Filipino evangelical leaders concerned over vaccine misinformation
The Council of Evangelical Churches denounces the use of “biblical end-time themes” to “incite fear and panic”, and asks its members to “consult only reliable sources”.
Protestante Digital · MANILA · 21 APRIL 2021 · 15:36 CET
The first 600,000 doses of the the pharmaceutical company Sinovac Biotech arrived the week of 28 February from China. In early March, the country also received a batch of more than 480,000 units of AstraZeneca's vaccine from the international vaccine equitable access agency, Covax.
According to the Filipino authorities, over 1.4 million doses had been administered in the country as of 18 April. These figures coincide with those of the platform 'Our World in Data', which confirms that 1.15% of the population has already been vaccinated, far from the average of 3.5% in Asia, 3.95% in neighbouring Indonesia and 6.42% in the rest of the world.
The Filipino government has asked the population not to hesitate to receive their injection when their turn comes. As in other parts of the world, the arrival of the vaccines in the country has been accompanied by controversy over the effectiveness and the degree of public trust.
“Misinformation about the vaccines spreading through social media”
The debate has generated “much concern” in the country's Council of Evangelical Churches (PCEC), the main representative body of evangelical communities and a member of the World Evangelical Alliance (WEA).

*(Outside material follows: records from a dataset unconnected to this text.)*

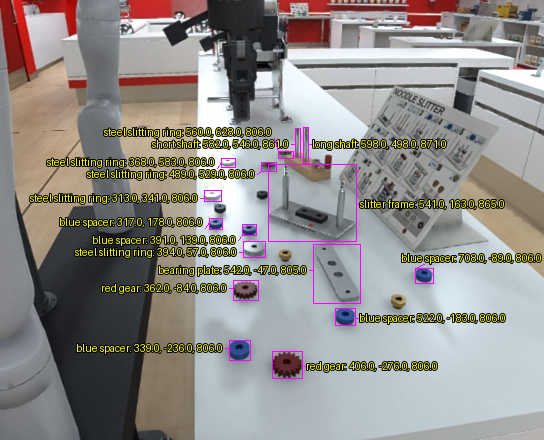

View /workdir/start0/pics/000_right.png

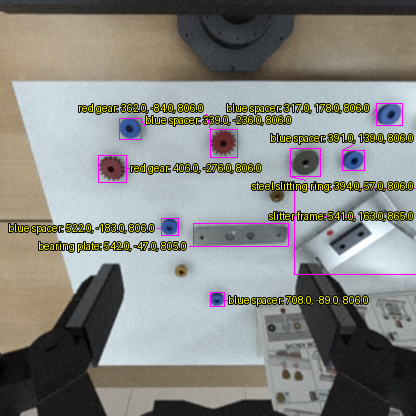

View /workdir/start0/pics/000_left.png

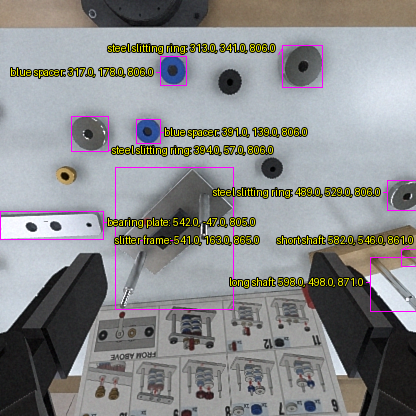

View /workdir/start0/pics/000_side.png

In a statement, signed by the PCEC's national director, Noel Pantoja, they lament “the misinformation about the vaccines that have been spreading especially through social media” and the misuse of “biblical themes related to the end times to incite fear and panic among Christians”.

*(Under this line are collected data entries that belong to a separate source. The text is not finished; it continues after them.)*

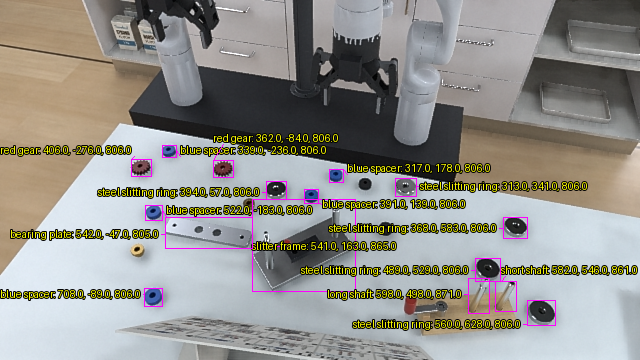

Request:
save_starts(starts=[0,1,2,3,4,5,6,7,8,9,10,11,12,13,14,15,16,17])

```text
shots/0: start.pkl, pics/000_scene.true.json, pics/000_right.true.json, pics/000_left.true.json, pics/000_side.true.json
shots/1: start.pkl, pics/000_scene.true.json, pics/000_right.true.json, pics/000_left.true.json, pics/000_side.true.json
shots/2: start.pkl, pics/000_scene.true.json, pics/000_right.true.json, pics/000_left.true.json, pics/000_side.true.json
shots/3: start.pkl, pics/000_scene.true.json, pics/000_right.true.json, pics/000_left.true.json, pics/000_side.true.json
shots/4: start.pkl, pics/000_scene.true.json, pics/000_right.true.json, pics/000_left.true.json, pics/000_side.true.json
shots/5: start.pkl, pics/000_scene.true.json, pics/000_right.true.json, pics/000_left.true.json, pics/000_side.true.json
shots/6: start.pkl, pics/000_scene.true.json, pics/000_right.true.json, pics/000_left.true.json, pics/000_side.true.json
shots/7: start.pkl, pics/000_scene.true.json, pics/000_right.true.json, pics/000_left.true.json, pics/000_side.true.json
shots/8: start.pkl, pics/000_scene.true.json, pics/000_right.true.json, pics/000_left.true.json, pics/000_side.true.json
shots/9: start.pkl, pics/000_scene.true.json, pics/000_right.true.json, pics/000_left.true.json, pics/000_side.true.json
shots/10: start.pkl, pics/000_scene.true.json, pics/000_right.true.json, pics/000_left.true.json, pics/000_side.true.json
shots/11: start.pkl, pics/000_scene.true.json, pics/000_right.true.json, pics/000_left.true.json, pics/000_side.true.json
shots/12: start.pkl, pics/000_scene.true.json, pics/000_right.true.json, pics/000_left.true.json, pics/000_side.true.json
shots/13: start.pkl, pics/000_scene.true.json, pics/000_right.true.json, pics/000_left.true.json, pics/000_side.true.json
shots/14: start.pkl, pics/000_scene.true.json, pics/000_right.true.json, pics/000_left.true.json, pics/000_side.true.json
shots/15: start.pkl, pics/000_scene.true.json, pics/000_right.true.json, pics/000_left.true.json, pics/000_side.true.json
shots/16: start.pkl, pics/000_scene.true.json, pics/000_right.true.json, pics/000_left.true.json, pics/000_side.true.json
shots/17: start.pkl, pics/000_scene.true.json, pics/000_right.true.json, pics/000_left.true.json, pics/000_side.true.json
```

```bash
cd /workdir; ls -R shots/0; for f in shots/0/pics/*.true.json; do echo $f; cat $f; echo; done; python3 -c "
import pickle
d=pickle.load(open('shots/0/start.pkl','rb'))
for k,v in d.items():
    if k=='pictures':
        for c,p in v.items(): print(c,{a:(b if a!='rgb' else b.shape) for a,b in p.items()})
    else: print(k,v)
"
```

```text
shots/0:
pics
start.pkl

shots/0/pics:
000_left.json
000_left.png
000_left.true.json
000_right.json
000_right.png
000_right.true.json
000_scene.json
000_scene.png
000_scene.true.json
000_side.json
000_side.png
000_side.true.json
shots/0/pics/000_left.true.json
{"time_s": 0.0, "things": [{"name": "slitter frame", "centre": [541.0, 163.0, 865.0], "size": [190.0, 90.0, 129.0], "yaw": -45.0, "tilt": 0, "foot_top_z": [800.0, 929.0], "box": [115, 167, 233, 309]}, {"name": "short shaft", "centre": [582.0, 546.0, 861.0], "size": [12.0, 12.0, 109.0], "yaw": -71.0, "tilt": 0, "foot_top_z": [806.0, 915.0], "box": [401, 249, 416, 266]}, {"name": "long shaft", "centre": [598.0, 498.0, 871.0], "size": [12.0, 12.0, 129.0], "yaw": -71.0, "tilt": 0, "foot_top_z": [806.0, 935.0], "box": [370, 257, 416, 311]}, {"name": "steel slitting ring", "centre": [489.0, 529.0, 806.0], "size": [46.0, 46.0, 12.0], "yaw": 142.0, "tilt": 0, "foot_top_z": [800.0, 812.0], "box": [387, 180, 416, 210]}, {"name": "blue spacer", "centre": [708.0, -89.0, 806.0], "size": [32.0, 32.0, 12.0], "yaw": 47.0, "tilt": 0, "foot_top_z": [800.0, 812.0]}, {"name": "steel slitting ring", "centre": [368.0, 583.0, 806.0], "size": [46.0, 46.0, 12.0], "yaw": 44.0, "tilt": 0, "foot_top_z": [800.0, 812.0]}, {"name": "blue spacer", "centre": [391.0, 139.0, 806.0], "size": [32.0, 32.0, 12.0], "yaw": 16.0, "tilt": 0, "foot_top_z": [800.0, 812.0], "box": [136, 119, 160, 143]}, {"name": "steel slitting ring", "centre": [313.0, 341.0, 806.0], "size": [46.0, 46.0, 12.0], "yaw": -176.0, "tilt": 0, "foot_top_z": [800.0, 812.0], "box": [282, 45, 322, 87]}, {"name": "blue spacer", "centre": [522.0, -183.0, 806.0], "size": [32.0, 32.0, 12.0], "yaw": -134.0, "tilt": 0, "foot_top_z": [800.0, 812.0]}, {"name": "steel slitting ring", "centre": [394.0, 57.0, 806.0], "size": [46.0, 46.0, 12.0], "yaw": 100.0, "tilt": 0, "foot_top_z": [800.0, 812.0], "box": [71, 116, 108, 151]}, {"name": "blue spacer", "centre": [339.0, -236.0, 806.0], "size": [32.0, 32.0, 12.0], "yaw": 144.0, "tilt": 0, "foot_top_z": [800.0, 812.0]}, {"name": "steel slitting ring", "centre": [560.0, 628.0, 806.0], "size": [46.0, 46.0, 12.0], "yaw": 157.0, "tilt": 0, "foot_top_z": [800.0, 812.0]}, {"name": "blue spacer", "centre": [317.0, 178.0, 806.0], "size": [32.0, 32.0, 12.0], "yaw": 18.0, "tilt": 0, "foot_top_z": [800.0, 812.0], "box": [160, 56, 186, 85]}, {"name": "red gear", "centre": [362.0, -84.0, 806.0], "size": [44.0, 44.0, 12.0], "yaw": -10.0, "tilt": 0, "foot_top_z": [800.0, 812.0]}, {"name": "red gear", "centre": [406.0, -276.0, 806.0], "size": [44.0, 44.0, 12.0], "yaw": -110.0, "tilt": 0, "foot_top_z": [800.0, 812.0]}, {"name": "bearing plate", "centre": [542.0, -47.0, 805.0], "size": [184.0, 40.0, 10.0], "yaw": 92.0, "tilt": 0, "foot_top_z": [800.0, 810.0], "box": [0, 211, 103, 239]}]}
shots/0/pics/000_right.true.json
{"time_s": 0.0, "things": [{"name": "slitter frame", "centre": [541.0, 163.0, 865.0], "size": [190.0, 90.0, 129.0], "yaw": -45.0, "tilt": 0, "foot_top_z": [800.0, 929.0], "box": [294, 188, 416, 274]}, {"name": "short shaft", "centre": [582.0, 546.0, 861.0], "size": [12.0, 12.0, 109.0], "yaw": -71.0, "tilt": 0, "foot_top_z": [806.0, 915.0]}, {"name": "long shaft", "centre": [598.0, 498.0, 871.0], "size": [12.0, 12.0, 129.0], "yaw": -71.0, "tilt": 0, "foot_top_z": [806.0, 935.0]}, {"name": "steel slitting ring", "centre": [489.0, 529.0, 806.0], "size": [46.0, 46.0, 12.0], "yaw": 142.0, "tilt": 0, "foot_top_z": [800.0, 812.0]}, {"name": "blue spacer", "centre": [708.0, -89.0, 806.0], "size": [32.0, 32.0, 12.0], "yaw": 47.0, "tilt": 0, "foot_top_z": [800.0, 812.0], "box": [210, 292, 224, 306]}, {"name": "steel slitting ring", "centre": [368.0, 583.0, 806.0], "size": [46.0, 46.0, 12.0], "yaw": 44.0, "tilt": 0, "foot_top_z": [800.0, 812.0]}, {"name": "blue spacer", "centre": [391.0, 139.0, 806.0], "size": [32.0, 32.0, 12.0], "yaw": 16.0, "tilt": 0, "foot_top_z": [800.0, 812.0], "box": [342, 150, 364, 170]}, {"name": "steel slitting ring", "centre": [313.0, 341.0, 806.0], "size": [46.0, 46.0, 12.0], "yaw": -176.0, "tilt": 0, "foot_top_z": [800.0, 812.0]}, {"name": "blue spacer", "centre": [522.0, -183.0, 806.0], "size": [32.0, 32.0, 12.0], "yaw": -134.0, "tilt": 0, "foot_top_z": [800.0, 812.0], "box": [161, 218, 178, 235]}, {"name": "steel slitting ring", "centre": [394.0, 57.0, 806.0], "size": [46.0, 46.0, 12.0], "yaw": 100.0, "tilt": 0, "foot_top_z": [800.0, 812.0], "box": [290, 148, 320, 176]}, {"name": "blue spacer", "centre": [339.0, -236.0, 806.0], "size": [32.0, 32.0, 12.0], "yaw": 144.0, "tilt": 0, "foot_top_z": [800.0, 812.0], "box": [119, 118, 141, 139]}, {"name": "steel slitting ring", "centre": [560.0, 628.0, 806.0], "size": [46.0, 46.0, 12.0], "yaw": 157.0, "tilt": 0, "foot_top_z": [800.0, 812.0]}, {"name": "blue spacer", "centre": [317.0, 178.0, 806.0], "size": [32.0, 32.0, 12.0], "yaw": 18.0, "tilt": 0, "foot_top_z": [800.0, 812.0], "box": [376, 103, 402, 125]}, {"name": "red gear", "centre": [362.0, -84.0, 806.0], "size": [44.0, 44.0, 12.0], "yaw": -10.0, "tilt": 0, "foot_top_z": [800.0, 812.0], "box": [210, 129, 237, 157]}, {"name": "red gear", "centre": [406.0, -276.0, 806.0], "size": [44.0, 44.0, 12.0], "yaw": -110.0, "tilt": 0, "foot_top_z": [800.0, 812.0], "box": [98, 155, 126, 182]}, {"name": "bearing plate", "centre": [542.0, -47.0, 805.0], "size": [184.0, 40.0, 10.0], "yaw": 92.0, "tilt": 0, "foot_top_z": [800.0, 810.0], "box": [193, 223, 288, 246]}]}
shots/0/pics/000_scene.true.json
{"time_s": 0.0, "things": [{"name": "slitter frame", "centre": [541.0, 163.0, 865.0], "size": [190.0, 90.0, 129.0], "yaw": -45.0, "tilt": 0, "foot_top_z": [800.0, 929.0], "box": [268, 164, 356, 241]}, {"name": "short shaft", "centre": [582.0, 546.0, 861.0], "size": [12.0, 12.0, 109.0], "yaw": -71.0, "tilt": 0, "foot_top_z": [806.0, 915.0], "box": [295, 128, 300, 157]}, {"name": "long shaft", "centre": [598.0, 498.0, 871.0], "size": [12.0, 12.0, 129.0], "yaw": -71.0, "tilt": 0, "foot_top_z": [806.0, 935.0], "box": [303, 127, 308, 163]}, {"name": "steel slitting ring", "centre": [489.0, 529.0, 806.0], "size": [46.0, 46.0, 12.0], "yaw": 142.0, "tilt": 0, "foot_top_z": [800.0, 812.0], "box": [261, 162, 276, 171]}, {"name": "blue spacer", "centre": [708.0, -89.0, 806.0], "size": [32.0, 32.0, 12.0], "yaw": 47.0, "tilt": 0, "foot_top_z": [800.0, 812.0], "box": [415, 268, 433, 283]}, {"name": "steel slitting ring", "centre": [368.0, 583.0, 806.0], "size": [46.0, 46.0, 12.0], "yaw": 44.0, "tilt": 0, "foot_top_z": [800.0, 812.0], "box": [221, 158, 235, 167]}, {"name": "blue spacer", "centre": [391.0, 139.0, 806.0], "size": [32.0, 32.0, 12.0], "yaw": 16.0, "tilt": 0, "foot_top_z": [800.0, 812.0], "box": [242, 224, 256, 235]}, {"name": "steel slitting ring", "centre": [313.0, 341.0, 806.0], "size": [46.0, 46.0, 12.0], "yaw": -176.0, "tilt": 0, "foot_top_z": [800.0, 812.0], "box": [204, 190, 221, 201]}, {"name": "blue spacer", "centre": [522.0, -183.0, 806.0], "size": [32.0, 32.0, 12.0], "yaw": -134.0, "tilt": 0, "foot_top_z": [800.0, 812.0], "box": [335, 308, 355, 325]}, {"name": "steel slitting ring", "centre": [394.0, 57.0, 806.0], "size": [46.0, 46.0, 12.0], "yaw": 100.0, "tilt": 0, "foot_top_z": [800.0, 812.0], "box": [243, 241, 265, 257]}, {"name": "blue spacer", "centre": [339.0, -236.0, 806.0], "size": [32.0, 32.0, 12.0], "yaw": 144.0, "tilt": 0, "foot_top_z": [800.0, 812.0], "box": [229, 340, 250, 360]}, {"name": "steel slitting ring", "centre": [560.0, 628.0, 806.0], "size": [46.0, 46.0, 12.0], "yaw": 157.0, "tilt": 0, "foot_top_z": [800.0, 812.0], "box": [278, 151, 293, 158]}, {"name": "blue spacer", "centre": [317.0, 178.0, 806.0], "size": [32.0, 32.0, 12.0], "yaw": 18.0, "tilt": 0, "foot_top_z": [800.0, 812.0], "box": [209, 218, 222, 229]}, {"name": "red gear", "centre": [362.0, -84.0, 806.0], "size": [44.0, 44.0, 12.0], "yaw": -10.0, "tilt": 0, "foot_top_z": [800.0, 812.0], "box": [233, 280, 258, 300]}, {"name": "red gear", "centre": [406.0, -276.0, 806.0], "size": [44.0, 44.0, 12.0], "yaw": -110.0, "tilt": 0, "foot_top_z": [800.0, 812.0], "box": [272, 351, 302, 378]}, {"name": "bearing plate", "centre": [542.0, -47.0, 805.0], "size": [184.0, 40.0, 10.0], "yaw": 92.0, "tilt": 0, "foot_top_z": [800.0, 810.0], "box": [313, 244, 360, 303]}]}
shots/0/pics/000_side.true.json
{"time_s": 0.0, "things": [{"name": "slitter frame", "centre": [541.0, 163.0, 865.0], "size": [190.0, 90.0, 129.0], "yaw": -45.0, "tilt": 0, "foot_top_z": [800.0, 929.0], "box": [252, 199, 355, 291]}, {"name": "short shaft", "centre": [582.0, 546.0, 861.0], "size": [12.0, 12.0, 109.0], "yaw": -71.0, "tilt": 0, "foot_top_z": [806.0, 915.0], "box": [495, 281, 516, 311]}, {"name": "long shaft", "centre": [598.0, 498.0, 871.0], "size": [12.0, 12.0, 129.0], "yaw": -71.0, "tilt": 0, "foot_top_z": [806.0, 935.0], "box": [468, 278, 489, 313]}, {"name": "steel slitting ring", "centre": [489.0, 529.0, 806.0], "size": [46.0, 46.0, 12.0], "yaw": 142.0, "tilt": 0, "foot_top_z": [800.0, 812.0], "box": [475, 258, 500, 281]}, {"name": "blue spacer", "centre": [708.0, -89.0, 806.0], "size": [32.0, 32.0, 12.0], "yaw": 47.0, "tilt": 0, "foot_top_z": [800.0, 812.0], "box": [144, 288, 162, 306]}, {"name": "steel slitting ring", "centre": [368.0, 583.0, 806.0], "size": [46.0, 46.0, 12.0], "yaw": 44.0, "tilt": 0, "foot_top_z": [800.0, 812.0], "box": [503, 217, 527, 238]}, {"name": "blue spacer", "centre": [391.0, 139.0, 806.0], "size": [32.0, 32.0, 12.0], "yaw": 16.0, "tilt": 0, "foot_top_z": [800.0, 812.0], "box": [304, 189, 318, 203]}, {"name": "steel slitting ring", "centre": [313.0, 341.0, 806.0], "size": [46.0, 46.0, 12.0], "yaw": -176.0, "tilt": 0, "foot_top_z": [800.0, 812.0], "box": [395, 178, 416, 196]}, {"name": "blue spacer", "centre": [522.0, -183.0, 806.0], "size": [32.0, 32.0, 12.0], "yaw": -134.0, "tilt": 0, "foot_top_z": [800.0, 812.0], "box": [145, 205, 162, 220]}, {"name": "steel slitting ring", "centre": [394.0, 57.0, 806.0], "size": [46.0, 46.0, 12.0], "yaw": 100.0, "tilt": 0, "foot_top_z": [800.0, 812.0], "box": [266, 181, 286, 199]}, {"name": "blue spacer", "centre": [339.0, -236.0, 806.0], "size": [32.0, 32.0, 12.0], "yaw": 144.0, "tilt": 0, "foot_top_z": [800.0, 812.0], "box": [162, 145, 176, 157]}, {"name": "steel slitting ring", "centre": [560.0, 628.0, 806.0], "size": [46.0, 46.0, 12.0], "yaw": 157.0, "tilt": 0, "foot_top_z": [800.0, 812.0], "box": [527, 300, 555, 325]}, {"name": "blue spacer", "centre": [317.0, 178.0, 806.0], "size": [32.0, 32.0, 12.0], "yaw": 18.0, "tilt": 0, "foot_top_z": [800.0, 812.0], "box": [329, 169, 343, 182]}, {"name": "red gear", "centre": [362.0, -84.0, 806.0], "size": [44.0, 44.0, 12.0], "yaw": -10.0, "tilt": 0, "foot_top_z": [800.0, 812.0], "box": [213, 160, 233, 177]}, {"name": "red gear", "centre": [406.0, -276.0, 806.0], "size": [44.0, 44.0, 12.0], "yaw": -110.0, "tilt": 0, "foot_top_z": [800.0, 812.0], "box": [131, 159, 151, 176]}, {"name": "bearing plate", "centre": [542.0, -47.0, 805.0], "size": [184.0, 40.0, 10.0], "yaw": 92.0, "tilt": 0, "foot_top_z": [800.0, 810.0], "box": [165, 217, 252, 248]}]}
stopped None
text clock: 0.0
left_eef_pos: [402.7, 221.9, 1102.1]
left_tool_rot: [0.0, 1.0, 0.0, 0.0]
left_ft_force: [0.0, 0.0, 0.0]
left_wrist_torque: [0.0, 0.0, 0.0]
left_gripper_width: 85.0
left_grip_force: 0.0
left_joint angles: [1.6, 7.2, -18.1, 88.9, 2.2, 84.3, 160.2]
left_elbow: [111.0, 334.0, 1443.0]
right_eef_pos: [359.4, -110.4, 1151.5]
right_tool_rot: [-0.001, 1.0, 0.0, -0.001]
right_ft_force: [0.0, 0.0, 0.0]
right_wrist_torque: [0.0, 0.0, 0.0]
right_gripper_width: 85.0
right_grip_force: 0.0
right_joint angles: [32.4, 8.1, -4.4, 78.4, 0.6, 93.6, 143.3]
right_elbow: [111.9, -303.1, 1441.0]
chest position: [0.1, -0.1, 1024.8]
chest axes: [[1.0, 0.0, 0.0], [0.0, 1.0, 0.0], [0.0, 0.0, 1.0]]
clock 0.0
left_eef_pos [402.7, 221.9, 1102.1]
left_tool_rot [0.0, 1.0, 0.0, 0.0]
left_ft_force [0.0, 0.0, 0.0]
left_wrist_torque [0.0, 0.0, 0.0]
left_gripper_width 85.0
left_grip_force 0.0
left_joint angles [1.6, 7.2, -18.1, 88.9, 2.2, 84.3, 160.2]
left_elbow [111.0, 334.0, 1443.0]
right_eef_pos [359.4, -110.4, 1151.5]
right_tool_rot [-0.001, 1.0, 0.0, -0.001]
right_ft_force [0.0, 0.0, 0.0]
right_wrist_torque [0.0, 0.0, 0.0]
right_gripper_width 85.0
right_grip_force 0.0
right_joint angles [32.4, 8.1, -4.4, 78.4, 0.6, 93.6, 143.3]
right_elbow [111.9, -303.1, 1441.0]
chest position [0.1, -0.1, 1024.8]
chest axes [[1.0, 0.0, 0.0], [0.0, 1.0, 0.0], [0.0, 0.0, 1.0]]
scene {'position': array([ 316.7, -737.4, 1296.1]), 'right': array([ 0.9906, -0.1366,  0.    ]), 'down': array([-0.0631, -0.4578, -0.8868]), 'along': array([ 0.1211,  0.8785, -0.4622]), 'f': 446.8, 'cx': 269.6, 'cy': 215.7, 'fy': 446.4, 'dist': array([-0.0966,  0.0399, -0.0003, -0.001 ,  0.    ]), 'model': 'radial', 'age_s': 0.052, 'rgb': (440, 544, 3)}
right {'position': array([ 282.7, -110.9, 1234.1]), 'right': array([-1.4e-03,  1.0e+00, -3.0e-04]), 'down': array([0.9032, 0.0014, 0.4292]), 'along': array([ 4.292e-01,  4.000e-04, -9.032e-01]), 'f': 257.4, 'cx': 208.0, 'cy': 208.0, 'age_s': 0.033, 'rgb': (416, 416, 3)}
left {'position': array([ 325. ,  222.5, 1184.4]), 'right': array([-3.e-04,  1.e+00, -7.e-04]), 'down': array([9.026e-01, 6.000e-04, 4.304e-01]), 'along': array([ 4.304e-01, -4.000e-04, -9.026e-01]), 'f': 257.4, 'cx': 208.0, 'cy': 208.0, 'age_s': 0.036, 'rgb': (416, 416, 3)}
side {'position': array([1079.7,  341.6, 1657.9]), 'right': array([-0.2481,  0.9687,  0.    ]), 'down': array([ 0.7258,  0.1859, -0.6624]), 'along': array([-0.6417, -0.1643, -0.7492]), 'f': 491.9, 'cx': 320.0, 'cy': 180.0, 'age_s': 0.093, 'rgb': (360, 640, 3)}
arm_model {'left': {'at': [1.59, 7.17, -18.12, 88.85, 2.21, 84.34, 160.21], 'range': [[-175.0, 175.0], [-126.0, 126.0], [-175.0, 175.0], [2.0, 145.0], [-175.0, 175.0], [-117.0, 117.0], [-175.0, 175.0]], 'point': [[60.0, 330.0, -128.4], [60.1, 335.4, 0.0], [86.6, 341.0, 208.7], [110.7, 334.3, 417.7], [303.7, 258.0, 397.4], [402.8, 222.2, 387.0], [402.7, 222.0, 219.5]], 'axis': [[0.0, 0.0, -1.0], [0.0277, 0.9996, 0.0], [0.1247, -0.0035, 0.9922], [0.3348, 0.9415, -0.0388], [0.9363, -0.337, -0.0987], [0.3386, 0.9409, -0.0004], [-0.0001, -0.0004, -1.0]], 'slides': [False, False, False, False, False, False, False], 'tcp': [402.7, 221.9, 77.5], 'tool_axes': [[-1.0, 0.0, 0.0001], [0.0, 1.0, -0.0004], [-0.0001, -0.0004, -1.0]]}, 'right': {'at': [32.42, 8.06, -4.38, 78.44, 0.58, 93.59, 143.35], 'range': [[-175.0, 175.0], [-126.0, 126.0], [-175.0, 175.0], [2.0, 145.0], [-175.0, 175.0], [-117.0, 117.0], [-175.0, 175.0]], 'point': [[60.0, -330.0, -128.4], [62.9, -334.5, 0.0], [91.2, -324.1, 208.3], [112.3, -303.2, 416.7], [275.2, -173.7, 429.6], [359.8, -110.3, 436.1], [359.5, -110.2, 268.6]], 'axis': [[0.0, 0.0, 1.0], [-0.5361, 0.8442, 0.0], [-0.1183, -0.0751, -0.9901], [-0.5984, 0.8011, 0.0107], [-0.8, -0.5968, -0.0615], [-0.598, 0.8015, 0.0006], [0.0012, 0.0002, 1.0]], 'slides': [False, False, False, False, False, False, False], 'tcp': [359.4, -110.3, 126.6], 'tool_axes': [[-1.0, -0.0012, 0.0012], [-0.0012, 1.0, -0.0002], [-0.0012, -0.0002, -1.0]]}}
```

“We enjoin our evangelical constituents not to pay any attention to, or circulate, unfounded ideas that can only add to people’s burdens and we ask them to consult only reliable sources and authorities, so we can address effectively the spread of irresponsible and potentially harmful claims”, states the PCEC.
They also “call on the evangelical community and all men and women of faith, to join hands in imploring God for His divine and mighty intervention in this time of great crisis”.
With an economy primarily based on tourism, the Philippines experienced a drop in GDP growth from six points in 2019 to -9.5 in 2020, according to the International Monetary Fund (IMF).
Evangelicals support vaccines and new coronavirus treatments
The evangelical entity stresses that the vaccine “will prevent people from getting seriously sick when infected with the virus”, and it can also “reduce mortality rates and helps in stopping the pandemic”.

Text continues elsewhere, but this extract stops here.